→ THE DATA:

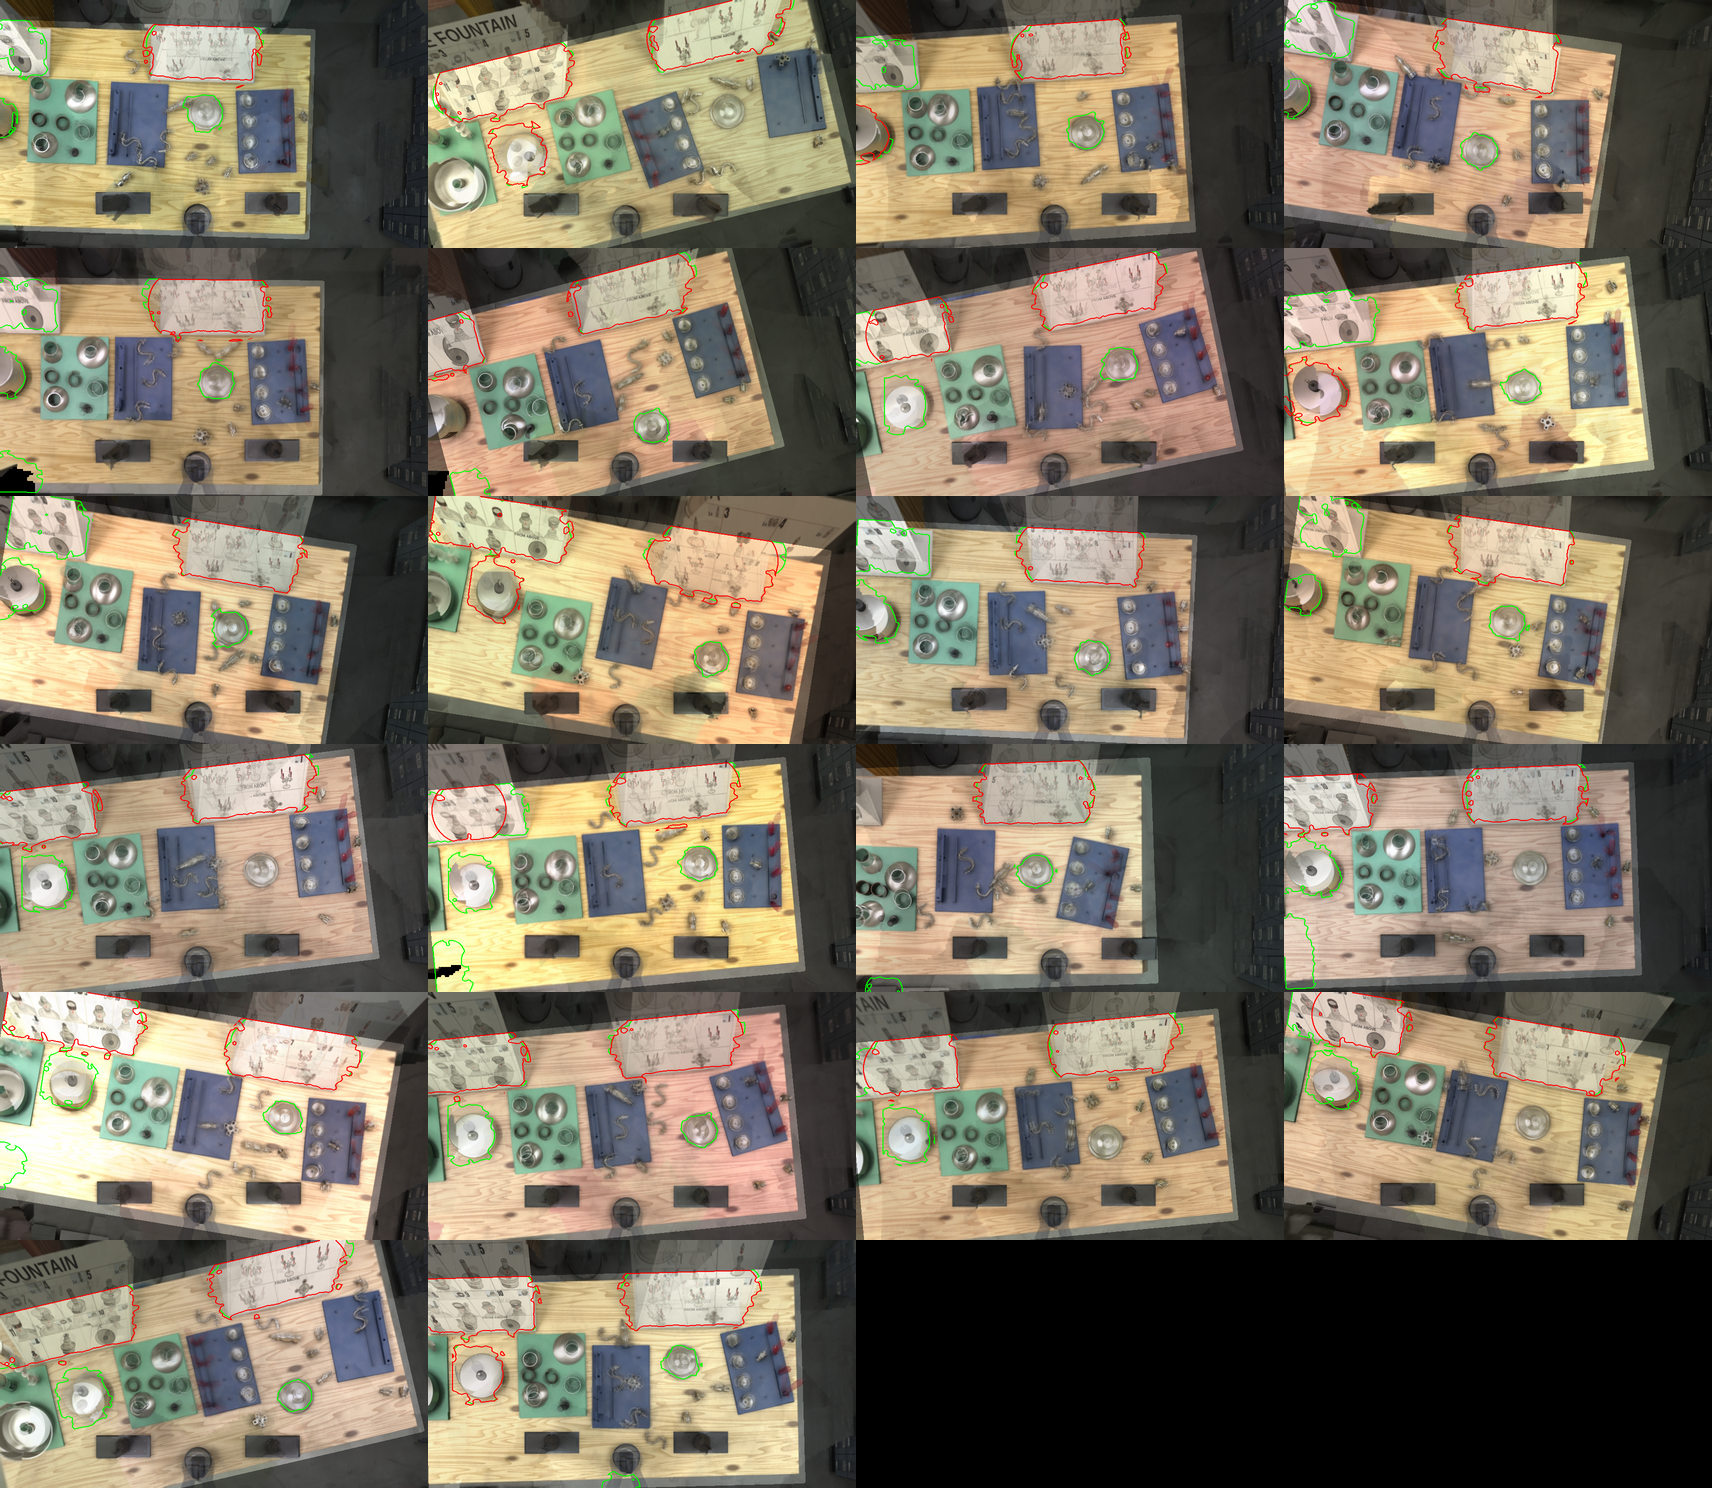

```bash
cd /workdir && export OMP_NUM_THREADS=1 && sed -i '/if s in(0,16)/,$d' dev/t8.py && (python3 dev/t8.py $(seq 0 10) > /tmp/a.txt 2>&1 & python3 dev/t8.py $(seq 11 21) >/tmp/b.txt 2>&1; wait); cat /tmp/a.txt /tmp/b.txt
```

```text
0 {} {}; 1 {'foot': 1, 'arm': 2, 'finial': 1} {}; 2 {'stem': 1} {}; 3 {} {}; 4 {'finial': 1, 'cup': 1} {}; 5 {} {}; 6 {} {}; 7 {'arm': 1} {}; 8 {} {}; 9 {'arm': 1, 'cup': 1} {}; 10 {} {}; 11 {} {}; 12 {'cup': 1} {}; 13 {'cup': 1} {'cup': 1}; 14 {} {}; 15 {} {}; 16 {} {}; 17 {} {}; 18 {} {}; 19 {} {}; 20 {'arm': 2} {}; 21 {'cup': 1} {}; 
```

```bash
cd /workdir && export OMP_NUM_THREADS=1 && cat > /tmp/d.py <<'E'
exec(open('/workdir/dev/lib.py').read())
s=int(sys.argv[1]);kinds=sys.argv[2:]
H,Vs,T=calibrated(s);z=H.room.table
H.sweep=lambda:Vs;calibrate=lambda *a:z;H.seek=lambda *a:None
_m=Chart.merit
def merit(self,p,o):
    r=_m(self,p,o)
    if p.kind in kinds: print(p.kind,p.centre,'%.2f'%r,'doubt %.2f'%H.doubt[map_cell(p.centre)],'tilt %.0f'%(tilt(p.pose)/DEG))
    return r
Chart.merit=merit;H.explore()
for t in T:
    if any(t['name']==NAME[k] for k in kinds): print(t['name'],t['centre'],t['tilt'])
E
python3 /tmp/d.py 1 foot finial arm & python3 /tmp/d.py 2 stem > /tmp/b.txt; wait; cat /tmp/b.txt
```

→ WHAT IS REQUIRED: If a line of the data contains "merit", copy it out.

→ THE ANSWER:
_m=Chart.merit
def merit(self,p,o):
Chart.merit=merit;H.explore()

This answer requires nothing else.